Standard Praktikumsabbruch - Hätte ich was zu befürchten?

Also ich mache jetzt gerade ein Praktikum im Rahmen meiner kaufmännischen Weiterbildung.

Seit Dienstag war ich krankgeschrieben, weil ich beim Arzt was von Magen/Darmproblemen erzählt hatte. Heute muss ich wieder in diesen Mistladen und habe absolut garkeine Lust mehr dazu dieses Praktikum fortzusetzen.


Seit Mitte April mache ich im Sinne von Büroarbeit:
  • Listen abschreiben oder Erstellen
  • Kundenausweise laminieren
  • Regalschilder erstellen
  • Unterlagen (pro Tag 4 Papiere) abheften
Das sind alles absolute Nebensächlichkeiten (Vielleicht Schülerpraktikum oder so...) und füllen absolut keinen Arbeitstag aus, so dass ich auch, weil ich nichts zu tun habe, schon gebeten wurde den Staubwedel in die Hand zu nehmen und auch mal Staub zu saugen.

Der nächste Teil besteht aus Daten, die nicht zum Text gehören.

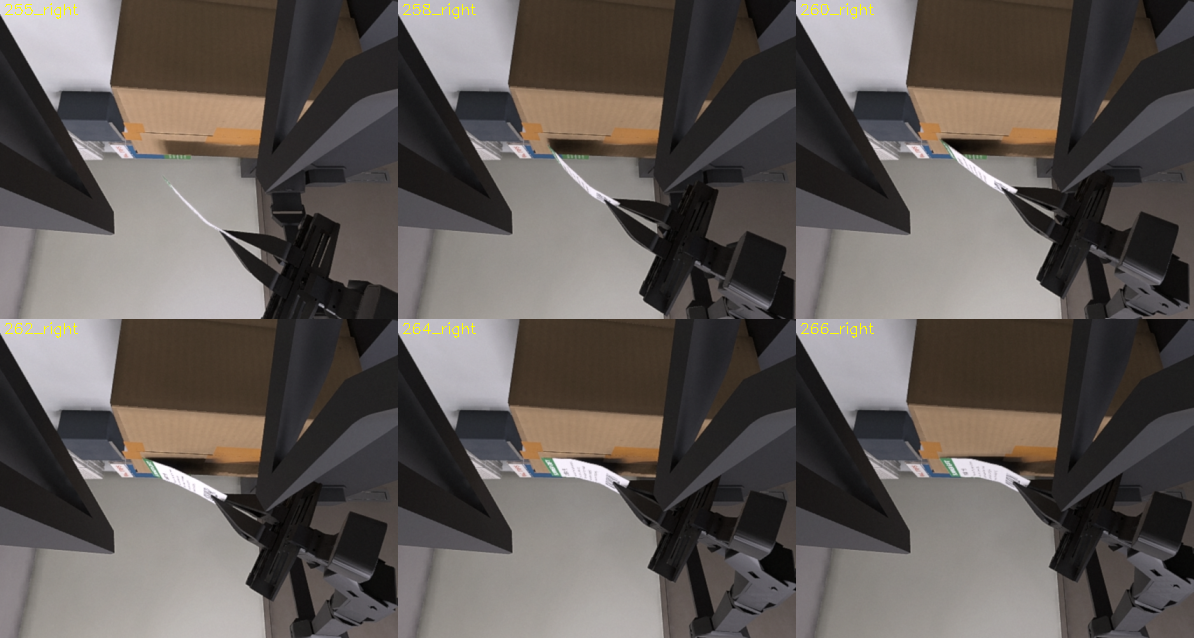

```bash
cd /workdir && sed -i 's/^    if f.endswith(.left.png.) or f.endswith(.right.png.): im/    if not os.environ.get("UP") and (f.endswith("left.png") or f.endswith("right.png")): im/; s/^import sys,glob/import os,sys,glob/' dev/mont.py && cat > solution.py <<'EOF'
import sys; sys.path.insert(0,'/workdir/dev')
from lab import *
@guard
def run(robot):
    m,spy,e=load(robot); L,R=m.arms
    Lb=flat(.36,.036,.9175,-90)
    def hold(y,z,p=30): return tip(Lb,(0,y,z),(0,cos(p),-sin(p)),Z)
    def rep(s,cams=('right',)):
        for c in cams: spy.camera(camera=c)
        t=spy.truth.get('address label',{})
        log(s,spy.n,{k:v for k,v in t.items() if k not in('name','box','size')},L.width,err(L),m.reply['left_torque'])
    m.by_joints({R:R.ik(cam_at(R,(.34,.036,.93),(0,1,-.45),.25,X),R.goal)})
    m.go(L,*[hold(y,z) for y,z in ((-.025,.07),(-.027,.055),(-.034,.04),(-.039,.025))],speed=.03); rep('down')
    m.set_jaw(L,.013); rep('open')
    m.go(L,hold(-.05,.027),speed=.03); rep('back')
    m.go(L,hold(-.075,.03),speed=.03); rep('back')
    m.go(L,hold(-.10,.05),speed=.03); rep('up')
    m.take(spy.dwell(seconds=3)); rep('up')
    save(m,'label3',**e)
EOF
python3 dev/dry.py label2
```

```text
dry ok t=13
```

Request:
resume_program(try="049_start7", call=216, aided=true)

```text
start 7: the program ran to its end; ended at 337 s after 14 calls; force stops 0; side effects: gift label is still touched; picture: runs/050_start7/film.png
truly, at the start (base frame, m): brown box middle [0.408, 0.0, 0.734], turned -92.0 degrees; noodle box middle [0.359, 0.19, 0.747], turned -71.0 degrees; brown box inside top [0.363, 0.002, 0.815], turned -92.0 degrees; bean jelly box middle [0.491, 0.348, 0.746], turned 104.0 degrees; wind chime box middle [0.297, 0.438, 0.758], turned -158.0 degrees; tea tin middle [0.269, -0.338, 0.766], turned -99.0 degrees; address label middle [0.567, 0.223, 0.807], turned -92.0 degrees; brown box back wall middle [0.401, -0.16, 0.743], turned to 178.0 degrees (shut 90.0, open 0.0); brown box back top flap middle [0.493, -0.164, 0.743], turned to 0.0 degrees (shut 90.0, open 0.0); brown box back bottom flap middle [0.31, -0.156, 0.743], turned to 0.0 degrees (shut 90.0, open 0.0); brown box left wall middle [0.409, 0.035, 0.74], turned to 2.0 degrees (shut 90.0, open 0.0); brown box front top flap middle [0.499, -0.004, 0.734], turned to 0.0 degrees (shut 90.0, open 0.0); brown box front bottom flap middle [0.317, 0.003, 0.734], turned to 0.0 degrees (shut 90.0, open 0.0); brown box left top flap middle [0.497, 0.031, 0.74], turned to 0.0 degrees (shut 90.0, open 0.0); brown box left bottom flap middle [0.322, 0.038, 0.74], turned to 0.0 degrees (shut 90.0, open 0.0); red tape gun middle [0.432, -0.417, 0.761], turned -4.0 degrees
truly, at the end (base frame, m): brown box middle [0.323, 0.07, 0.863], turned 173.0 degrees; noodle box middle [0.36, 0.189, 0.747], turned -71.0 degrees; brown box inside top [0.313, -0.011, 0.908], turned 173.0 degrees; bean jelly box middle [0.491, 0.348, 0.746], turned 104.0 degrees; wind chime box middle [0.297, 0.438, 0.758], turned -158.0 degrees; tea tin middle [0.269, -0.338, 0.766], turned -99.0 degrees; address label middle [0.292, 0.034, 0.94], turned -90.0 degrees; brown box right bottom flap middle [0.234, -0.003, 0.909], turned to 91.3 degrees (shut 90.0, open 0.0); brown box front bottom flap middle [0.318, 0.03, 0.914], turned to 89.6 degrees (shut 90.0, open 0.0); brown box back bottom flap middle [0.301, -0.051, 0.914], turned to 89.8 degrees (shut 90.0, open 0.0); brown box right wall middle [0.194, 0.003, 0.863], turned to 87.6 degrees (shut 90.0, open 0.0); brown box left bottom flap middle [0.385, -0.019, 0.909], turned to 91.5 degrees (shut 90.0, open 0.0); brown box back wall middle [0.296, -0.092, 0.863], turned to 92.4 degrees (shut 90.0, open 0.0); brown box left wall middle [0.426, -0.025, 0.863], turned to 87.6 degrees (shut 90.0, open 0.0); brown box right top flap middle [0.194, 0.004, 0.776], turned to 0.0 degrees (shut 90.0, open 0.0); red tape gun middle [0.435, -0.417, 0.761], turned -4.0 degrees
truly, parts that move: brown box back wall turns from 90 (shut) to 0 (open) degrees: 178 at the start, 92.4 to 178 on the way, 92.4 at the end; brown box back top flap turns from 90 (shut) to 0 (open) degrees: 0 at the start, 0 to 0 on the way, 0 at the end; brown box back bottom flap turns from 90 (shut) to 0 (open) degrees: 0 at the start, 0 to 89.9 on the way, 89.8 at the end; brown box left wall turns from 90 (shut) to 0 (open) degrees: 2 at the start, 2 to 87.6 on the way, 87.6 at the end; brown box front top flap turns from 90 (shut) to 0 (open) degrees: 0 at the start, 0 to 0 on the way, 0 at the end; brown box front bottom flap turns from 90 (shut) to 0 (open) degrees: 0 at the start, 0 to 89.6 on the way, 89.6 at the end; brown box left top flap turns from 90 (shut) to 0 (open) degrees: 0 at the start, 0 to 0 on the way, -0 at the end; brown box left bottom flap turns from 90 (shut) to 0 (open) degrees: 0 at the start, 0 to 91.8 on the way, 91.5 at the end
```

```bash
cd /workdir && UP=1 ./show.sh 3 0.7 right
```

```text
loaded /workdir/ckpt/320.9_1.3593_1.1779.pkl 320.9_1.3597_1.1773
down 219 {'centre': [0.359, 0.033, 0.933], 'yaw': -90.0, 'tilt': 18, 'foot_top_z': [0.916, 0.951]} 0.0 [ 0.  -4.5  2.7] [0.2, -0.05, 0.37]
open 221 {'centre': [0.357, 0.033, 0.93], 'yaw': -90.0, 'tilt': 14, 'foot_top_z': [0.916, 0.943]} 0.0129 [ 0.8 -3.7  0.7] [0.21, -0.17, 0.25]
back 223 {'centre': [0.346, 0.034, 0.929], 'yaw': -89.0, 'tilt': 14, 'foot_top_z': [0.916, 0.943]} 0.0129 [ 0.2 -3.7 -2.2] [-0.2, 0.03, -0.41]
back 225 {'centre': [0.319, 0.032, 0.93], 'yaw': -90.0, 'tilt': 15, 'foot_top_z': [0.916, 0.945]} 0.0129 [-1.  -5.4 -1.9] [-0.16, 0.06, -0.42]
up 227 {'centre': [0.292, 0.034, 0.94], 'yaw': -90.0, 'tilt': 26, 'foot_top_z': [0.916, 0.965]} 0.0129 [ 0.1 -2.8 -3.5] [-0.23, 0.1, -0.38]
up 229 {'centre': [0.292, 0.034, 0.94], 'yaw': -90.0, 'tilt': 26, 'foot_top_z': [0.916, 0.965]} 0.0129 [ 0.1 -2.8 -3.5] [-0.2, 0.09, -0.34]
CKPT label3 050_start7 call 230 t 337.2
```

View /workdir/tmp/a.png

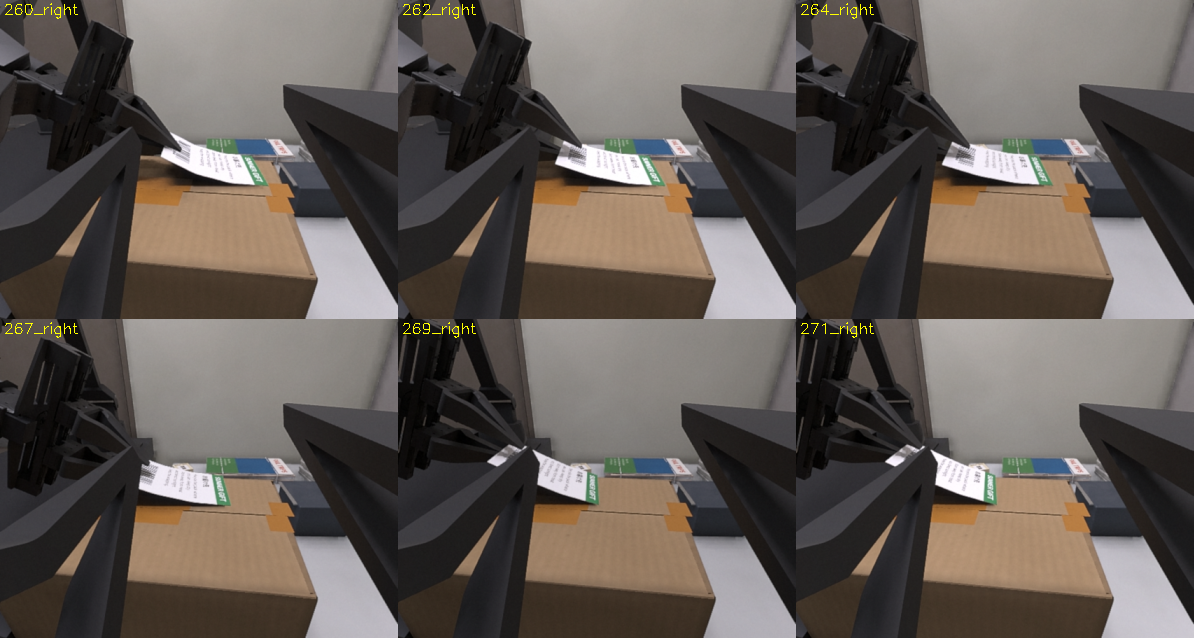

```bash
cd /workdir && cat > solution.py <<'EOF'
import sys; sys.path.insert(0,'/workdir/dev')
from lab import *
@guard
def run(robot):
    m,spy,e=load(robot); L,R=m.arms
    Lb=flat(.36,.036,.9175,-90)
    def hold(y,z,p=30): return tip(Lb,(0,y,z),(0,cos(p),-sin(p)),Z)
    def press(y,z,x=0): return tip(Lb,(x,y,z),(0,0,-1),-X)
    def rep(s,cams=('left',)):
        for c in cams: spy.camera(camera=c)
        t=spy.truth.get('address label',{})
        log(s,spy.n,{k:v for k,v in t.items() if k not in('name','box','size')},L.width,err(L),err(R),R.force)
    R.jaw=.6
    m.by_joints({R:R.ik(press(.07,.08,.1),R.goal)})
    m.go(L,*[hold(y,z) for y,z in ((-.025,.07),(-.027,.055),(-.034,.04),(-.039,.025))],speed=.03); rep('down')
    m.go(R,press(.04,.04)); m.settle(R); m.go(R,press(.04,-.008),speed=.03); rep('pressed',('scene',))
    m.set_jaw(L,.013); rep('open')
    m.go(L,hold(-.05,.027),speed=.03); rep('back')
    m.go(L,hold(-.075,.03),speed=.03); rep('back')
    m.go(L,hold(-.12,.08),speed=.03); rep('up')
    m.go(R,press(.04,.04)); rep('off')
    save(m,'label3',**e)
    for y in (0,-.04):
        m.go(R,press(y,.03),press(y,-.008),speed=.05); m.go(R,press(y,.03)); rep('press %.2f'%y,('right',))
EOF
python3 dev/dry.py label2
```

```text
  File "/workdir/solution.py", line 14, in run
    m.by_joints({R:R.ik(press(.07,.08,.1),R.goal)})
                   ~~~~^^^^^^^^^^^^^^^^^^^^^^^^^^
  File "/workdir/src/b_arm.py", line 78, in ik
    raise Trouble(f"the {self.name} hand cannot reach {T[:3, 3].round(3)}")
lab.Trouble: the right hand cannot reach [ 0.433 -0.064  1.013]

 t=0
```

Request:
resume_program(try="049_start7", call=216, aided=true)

Ansonsten bin ich 2-3 Stunden am Morgen gleich nach der Ankunft mit:
  • Kistenschleppen (Mein Rücken spielt da nicht mit, aber ich soll lt. Aussage der Chefin mich nicht so haben )
  • Warenauspreisung
beschäftigt. Das hat in meinen Augen nichts mit dem Sinn und Zweck des Praktikums zutun.

Meine Chefin ist auch nur am rumhetzen und telefonieren, hat keine Zeit und vielleicht auch kein Interesse mir was vielleicht Nützliches beizubringen (z.B wie macht man die Bestellungen! Nein, das ist alleine ihre Arbeit). Sprich mir bleibt einfach nur die DRECKARBEIT .

Am liebsten möchte ich das Praktikum vorzeitig beenden und die restliche Zeit, bis Ende Mai, an einen der Schulungskurse teilnehmen.

Ich habe allerdings Angst, dass mir bei Praktikumsabbruch vom JC Ärger gemacht wird, weil die auf das Praktikum GROSSEN Wert gelegt haben.

Andererseits breche ich ja nicht die gesamte Maßnahme ab.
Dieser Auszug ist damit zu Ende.